Open H1NATA111 opened 5 months ago

H1NATA111 commented 5 months ago

感谢您的杰出工作! 在configs/pretrain/yolo_world_v2_l_vlpan_bn_2e-3_100e_4x8gpus_obj365v1_goldg_train_lvis_minival.py这个config文件下 我尝试通过断点了解您的模型, 但在训练过程中,模型并未调用ImagePoolingAttentionModule模块 即论文中提及的“Image-Pooling Attention”模块。 请问在什么情况下模型会调用这个模块来更新文本特征呢?

wondervictor commented 5 months ago

Hi @H1NATA111, considering that the I-PoolingAttention and L2-norm are not efficient enough for TensorRT models, we have removed them for the new version (YOLO-World-V2). All pre-trained checkpoints have been released and we suggest you move to the latest version of YOLO-World.

ljj7975 commented 4 months ago

Q1. How much role does I-Pooling play from the final performance perspective? Wouldn't the performance degrade if the I-pooling is dropped?
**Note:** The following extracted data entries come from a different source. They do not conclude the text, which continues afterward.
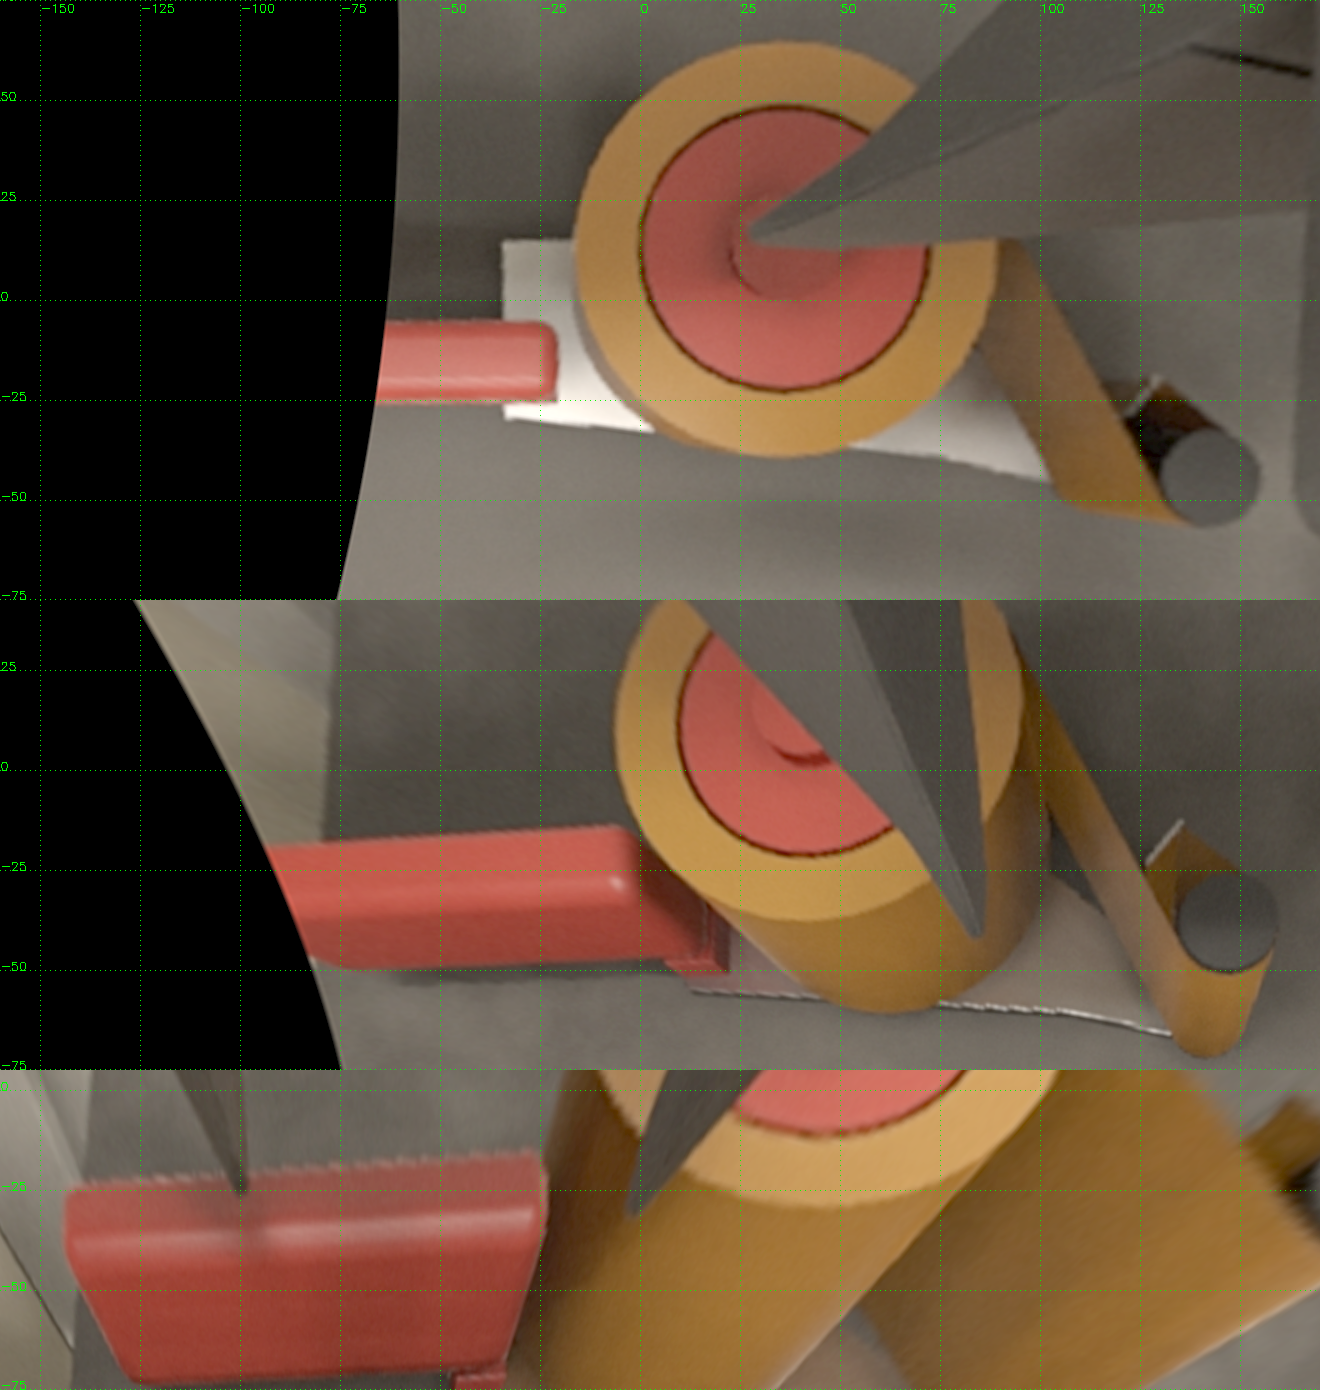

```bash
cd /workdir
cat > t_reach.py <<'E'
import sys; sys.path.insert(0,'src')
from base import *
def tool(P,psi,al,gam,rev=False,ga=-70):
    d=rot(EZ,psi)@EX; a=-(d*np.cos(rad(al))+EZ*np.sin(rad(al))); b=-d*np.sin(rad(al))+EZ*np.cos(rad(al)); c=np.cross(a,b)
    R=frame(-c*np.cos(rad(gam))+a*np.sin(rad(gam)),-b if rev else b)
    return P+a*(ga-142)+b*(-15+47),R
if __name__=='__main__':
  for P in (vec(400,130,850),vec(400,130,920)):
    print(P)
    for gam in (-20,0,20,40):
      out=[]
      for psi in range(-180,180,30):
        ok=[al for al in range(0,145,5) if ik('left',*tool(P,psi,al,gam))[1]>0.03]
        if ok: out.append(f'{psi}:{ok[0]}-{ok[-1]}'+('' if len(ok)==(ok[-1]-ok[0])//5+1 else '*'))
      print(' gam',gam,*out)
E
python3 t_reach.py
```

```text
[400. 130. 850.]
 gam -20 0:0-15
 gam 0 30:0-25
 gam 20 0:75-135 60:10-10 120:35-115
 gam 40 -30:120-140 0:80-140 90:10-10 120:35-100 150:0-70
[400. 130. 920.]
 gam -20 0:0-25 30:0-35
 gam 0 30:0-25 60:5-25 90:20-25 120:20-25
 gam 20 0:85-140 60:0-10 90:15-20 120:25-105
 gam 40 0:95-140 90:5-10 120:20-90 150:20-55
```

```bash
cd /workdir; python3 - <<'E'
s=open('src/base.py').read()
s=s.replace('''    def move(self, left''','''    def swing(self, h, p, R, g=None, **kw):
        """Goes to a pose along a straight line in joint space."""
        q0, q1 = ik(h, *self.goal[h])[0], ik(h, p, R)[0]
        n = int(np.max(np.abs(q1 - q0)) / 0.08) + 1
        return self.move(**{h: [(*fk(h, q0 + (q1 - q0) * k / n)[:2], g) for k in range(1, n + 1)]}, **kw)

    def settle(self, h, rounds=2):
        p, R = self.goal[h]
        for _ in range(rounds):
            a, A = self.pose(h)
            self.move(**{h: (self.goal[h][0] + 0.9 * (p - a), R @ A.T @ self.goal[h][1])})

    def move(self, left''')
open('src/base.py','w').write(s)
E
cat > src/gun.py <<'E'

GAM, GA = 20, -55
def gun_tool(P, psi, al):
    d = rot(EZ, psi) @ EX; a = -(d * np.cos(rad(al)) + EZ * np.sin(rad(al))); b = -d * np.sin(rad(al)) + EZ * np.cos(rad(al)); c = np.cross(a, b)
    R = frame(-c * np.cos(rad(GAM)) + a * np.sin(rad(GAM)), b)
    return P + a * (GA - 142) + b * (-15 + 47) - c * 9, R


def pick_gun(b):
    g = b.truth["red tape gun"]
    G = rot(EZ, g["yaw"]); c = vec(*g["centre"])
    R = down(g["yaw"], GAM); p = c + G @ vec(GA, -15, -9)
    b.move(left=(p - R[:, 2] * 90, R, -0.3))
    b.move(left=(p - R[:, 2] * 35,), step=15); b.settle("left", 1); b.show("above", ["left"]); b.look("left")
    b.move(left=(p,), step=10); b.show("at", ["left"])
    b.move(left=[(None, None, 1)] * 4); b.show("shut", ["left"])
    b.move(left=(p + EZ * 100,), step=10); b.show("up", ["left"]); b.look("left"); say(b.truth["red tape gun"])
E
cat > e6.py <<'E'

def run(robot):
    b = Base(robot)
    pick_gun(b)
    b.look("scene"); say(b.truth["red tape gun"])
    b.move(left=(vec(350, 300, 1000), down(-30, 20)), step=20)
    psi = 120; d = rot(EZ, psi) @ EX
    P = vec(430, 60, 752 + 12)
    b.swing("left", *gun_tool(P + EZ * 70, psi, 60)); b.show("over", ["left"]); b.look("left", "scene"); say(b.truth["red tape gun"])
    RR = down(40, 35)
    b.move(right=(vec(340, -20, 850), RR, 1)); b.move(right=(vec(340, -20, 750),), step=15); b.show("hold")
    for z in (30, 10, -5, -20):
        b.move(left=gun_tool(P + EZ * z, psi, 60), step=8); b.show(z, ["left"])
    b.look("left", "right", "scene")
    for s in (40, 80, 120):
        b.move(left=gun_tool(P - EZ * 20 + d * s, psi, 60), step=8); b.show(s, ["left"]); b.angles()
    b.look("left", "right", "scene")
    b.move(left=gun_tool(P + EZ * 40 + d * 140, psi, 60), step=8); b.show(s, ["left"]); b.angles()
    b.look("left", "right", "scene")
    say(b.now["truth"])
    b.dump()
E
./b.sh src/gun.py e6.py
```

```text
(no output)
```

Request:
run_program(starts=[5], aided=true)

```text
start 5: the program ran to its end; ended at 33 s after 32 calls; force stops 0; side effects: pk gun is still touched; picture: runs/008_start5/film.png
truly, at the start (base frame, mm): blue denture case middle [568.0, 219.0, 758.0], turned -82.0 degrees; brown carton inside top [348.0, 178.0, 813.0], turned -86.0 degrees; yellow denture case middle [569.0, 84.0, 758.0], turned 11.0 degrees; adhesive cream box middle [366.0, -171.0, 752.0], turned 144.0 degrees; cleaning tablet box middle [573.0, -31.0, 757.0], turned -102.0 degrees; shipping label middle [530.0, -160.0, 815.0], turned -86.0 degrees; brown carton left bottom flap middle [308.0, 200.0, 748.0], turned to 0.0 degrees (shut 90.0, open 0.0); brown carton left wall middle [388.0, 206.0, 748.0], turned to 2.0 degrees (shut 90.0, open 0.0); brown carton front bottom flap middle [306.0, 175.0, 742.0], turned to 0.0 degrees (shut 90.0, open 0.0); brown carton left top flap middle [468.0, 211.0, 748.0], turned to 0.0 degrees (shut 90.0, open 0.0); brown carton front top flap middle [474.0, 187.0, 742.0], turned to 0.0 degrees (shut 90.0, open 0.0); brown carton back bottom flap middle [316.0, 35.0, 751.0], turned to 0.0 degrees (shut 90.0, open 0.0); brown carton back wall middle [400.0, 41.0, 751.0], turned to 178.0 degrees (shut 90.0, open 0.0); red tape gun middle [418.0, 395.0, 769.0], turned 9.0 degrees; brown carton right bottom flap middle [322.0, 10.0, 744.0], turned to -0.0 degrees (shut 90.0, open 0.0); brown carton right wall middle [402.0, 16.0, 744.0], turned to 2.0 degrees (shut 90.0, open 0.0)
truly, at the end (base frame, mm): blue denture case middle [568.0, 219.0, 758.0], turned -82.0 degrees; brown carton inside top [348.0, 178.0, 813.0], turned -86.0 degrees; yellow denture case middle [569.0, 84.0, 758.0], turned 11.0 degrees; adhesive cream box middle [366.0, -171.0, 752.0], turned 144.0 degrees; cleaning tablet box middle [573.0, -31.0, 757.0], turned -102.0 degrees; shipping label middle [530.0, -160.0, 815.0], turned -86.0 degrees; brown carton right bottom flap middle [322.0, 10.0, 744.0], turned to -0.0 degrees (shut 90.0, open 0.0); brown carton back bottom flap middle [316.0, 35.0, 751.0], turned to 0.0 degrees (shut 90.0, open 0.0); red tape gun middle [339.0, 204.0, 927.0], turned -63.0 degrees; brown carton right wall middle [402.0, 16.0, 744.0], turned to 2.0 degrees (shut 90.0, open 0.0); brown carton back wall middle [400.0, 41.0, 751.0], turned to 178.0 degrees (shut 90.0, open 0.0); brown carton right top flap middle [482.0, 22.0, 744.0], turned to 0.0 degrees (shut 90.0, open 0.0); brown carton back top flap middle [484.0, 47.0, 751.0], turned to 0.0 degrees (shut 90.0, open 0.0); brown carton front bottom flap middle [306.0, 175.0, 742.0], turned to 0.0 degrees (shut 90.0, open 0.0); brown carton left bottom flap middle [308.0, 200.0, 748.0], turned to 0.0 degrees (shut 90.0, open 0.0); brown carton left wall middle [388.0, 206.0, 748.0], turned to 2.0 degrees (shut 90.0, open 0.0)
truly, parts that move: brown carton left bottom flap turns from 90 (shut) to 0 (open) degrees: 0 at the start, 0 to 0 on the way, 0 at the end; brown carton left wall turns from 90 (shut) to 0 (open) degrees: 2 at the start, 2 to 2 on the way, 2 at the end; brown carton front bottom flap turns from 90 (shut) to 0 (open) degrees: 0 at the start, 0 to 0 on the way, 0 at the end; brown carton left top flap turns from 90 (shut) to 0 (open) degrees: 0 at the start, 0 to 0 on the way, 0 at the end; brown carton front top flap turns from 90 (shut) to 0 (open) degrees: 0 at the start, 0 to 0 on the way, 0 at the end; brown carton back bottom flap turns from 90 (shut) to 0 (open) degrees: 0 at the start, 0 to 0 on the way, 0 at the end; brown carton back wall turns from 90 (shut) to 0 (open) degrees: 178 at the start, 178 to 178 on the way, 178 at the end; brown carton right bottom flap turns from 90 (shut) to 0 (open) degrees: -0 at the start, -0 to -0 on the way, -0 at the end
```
Q2. Am I right that, without I-Pooling, the text features are untouched in Yolo-World? i.e. same as CLIP text embedding.

ljj7975 commented 4 months ago

Based on the performance reported from readme, I-pooling doesn't seem to help. Please correct me if I am missing anything.

v2 image

v1 image

wondervictor commented 4 months ago

Hi @ljj7975, Adding I-PoolingAttention is effective for pre-training with large-scale region-text pairs, it brings 0.5~1.5 AP improvements on LVIS minival evaluation. The motivation for removing I-PoolingAttention is that we find it hard to use in some deployment cases, especially for edge applications, though the latency is small. The V2 and V1 have several differences, the I-PoolingAttention, BatchNorm in the contrastive head, and the training strategies. The V2 version aims for practical applications and has been evaluated in different deployment scenarios.